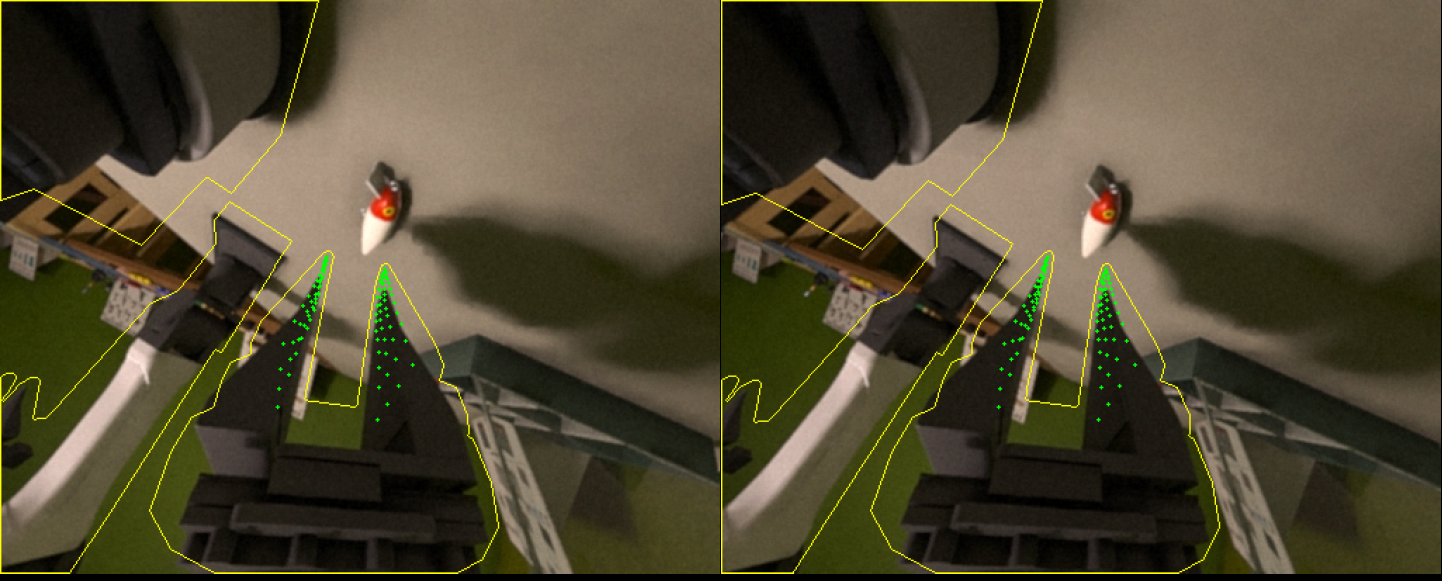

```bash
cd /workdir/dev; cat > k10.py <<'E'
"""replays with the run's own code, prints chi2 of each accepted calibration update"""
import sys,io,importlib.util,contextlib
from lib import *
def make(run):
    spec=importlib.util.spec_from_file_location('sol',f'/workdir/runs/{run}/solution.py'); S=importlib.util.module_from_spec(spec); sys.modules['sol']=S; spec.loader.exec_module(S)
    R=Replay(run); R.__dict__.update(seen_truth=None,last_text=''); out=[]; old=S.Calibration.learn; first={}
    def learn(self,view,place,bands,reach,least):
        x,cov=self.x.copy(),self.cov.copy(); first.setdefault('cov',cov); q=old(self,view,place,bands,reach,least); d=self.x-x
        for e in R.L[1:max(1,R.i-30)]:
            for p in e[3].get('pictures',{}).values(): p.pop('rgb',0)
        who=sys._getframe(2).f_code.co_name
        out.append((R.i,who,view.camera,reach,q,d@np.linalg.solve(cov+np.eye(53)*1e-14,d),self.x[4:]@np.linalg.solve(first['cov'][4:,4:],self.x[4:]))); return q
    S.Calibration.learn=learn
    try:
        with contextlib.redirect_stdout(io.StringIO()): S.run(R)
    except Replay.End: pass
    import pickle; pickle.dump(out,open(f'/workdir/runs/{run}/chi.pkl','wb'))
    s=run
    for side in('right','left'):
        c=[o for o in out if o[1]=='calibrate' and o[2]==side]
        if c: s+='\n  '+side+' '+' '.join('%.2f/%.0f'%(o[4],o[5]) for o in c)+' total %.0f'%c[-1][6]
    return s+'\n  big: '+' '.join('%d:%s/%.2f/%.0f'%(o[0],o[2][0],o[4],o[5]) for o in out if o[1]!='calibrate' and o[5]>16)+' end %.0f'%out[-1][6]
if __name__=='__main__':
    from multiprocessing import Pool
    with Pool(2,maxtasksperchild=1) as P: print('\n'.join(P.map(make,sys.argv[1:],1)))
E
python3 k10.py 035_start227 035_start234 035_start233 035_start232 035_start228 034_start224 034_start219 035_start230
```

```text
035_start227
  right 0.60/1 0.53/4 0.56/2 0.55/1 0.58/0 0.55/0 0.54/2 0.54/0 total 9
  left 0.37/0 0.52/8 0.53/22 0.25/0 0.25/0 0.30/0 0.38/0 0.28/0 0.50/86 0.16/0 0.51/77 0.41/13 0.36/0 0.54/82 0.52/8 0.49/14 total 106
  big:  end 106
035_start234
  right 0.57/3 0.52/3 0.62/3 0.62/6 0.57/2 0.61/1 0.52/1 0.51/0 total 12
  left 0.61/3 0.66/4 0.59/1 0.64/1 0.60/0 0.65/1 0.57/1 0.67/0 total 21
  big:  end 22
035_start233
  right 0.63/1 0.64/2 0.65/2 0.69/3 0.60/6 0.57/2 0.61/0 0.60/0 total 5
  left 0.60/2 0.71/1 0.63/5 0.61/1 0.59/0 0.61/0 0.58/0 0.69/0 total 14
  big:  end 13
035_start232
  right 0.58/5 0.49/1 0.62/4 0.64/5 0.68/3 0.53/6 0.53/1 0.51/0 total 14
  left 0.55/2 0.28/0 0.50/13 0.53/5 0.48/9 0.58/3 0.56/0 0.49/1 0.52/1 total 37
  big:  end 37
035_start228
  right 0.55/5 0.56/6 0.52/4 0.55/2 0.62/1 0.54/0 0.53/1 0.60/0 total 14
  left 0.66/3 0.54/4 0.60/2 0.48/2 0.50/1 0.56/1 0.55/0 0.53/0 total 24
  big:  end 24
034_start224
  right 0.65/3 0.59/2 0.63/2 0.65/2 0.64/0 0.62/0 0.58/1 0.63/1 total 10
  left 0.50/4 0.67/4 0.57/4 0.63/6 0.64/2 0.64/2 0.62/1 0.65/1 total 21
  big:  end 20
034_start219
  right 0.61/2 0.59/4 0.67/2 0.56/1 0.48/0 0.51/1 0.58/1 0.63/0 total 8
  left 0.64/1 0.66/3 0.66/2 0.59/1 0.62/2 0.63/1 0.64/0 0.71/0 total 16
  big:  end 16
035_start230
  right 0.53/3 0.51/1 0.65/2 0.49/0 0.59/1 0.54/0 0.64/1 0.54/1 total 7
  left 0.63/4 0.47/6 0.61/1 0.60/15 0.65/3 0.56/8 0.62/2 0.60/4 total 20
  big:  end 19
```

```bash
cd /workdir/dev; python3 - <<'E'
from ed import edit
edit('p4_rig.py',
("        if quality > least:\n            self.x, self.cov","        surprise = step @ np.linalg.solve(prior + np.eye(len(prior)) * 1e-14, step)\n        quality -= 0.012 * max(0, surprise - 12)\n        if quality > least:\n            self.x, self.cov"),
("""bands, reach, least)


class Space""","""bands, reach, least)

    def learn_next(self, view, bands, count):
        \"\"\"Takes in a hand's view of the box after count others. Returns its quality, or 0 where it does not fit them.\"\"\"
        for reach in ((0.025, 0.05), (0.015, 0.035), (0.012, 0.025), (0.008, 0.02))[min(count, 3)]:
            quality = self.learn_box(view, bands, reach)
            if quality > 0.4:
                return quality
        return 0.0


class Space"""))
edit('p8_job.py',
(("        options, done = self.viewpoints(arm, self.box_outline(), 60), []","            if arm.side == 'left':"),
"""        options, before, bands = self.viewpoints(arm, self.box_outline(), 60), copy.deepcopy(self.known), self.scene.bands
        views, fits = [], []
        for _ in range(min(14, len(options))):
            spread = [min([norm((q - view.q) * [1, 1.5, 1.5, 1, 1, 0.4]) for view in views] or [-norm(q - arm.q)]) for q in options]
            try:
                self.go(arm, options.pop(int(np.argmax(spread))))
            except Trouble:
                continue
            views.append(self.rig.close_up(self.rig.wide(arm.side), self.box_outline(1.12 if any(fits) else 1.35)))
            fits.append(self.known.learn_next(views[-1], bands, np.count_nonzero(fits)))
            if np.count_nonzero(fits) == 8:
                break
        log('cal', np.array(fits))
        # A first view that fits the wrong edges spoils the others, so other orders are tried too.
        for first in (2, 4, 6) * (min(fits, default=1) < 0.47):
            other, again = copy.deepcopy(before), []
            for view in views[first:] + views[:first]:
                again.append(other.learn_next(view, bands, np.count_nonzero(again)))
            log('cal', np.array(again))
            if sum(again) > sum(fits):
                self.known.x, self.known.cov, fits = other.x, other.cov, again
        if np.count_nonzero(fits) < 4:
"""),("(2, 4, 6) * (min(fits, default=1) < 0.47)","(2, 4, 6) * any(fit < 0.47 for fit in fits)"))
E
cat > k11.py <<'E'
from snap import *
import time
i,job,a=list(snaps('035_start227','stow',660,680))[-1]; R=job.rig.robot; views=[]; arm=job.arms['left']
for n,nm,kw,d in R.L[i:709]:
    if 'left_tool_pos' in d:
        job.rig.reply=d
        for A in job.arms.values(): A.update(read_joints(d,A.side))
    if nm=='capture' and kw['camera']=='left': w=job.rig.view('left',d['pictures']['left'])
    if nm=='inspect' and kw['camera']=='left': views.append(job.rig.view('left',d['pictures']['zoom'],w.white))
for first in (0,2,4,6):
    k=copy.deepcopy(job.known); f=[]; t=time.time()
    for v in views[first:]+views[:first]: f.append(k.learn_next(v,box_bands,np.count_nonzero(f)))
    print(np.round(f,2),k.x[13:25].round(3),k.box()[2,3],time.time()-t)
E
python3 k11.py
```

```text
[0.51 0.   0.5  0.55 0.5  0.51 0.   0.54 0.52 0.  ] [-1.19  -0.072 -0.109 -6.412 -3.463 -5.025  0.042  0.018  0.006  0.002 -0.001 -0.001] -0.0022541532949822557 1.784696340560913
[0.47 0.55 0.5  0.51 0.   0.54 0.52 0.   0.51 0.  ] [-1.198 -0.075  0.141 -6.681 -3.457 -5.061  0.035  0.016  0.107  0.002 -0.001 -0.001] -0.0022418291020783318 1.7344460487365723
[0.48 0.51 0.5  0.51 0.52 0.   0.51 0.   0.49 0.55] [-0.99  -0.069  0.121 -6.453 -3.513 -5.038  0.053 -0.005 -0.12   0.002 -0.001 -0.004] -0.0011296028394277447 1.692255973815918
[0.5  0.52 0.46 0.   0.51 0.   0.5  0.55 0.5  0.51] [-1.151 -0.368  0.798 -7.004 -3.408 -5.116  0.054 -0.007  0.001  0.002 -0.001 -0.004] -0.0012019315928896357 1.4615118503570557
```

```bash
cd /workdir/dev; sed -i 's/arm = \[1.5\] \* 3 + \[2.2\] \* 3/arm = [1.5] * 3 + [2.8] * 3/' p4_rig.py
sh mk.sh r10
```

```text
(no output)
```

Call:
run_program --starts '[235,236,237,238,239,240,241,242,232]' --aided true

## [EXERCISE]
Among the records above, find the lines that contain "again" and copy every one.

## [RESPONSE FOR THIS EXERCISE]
            other, again = copy.deepcopy(before), []
                again.append(other.learn_next(view, bands, np.count_nonzero(again)))
            log('cal', np.array(again))
            if sum(again) > sum(fits):
                self.known.x, self.known.cov, fits = other.x, other.cov, again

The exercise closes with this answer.